Plus, how to stand out as the new agent

Good morning!

As the holidays are quickly approaching, we wanted to take a quick moment to thank you for being a part of The Blueprint community. It has been one of our greatest gifts to be able to connect with you in this new way. We hope you’re enjoying what we have to share.

We’ll be back after Christmas with a riveting year-end roundup. In the meantime, have a happy and healthy holiday! 

- James and David

Today's Blueprint:

  • Why this is a housing boom, not a bubble 

  • Housing records didn’t stand a chance this year

  • Say "Aloha" to this exploding housing market  

  • How to stand out at your new agency

No bubble to see here folks

Source: Financial Post

You can breathe a sigh of relief because today’s housing market is much different than the pre-crash bubble of the early 2000s. While home prices have been hotter than ever, posting double-digit YoY growth for 10 months in a row, there are at least three reasons why this demand surge isn’t likely to be slowing down: 

  1. Millennials and baby boomers want the same thing. Tens of millions of millennials are ready to purchase their starter homes at the same time boomers are downsizing and moving closer to their grandkids. This double-demand for affordable single-family homes won’t be reversing anytime soon.

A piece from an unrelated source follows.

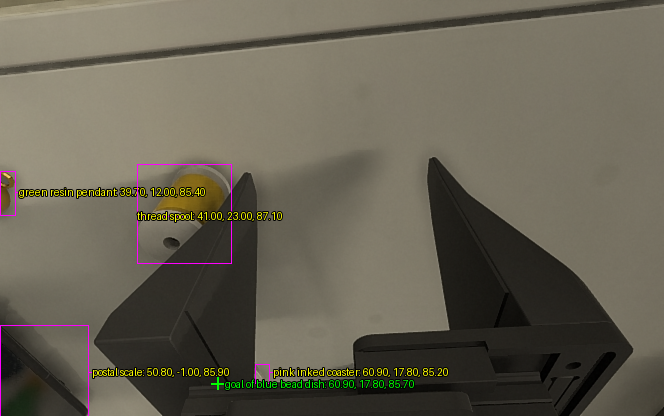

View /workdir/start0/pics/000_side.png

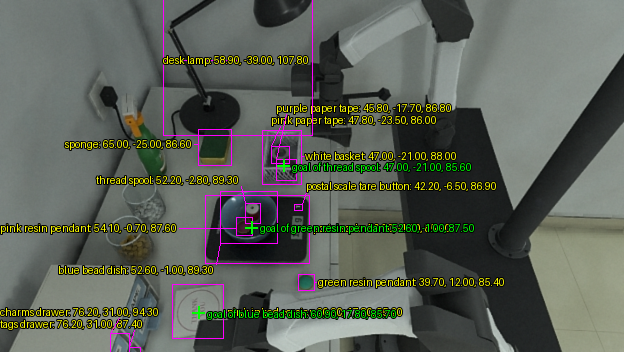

  2. We can’t build fast enough. Thanks to the recession and sluggish building that followed, we’re short millions of homes. This low supply could last another decade, especially if supply chain kinks keep delaying progress.

  3. Lenders have changed. Back in 2004 and 2005, interest rates averaged 6%. With low lending standards, nearly anyone could get a big mortgage (or two or three). But when the economy stumbled, people could no longer afford their payments. Now, foreclosures are unlikely because interest rates are historically low and lending standards are much higher.

Our take

Right now, our local market of L.A. is facing a major housing shortage. That shows there’s no bubble here because supply is still far from meeting demand. Plus, we’ve already seen major corrections in cities like New York where prices spiked then leveled off. These high costs aren’t the product of a bubble, they’re the result of inflation coupled with demand. 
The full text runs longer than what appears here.